Acne Scarring, Explained

Woman with acne scarring

If you’ve ever experienced acne, then you’ll know all too well how tricky it is to treat. One of the hardest parts is that the treatment process lasts long after the active breakouts have left, because, annoyingly, acne does not go quietly. Instead, it leaves behind a daily reminder of its existence in the form of a scar. (Jerk.)

As with all things acne, the treatment is best tackled with the help of skin experts. So we’ve tapped Dermal Therapist, Yadira Cauchi to walk us (slowly, with many snack breaks along the way) through the whole thing.


What Is Acne Scarring? 

Acne scars are the unwanted but not certainly not uncommon farewell gift left behind when you win your skin battle against acne. 

Most often, they tend to appear as little indentations below the surface of your skin on the spot where your acne has healed. (If that sounds/looks/feels familiar to you, what you’re dealing with is atrophic acne scars.) In other instances, they may present as raised bumps on the surface of your skin. (Or, in science speak, hypertrophic acne scars.)

“Often your skin can’t regenerate enough tissue to even out the top layer and that’s what is leaving the scar,” explains Dermal Therapist Yadira Cauchi.

Despite often being spoken about as ‘acne scarring’, those flat dark marks that are left behind post-pimple are not considered to be acne scars. Instead, those stubborn little spots are actually part of the hyperpigmentation family, known specifically as post-inflammatory hyperpigmentation (or PIH, to their friends/anyone not trying to win a game of Scrabble). 

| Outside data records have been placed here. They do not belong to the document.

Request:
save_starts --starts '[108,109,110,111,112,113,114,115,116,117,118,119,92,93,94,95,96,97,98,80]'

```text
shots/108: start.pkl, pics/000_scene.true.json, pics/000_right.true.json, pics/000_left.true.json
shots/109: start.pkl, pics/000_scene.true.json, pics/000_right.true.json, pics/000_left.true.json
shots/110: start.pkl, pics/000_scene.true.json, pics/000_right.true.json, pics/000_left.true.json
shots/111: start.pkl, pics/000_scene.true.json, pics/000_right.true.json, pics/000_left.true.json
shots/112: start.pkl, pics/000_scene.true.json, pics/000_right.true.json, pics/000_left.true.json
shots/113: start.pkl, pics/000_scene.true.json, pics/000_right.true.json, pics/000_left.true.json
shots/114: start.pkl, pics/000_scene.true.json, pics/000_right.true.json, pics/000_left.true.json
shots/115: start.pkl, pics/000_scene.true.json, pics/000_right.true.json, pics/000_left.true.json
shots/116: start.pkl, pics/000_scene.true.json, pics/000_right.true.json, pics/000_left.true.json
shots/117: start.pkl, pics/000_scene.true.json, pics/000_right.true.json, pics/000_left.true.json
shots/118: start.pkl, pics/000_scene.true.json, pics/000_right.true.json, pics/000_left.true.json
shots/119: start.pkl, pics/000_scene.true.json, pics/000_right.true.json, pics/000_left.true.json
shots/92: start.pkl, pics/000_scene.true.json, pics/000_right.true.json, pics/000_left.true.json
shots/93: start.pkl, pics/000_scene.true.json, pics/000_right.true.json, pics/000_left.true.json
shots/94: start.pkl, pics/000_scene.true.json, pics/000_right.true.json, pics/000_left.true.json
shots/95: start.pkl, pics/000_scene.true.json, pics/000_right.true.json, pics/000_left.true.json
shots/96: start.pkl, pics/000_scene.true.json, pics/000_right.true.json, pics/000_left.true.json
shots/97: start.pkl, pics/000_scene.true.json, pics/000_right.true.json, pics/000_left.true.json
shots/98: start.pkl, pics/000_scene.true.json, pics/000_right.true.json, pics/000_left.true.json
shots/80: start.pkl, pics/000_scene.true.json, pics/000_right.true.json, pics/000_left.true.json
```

How To Tell The Difference Between Acne Scars and PIH

Basically if what’s left behind isn’t a textural change in your skin, it’s not an acne scar, it’s hyperpigmentation, which can also be tricky to treat. “PIH can take months to lighten and are very common in darker skin types following a breakout,” notes Yadira.

Like other forms of hyperpigmentation, PIH is best treated with a range of skin-brightening ingredients. “Vitamin C, Niacinamide and Retinol are beneficial when dealing with PIH,” recommends Yadira. As are chemical exfoliants such as Ascorbic, Lactic, Azelaic, Kojic, or Tranexamic acids.

And if there’s any confusion around what you’re up against, seeking professional opinion is a very good idea indeed.


Can Acne Scars Be Prevented? 

Preventing acne scars is no easy feat, unfortunately. To do so, would mean preventing the acne itself. And given the temperamental nature of acne, that can be incredibly challenging. Working with an experienced skin specialist on a treatment plan for your skin - be that with at-home skin care, prescription medication, professional treatments, or some combination of those - is the best place to start. 

In the meantime, one thing you can - and should - do is avoid picking at any active breakouts. 

We know. We know! This advice is far from new, but given that it’s often.. ignored forgotten, it has to be said. Picking at pimples can cause and worsen scarring. Step away from the magnifying mirror and throw on a pimple patch to help you resist the urge. Not only can they help speed up the healing process, pimple patches will also create a physical barrier between you and the spot. Clever.


How Long Does Acne Scarring Take To Heal?

“Acne scars take a while to go away on their own,” says Yadira, noting that there’s no hard and fast rule for how fast they'll disappear off your face. This is due, in part, to personal factors like your age, genetics, etc. which are known to impact the healing process. 


How Can I Treat Acne Scarring?

There are numerous options available to treat acne scarring. Laser treatments are commonly used, as are other salon treatments or procedures, depending on your skin type and the kind of scarring you’re looking to heal.

“If you are concerned about acne scarring I’d suggest booking in a skin consultation with a dermal therapist for a proper assessment and treatment plan,” suggests Yadira. 

As for your at-home routine? Continuing to use your chemical exfoliants every so often will assist with evening skin tone, and can be helpful to stop breakouts from recurring. Consistent sunscreen use is also highly recommended, especially post any professional treatments you might have.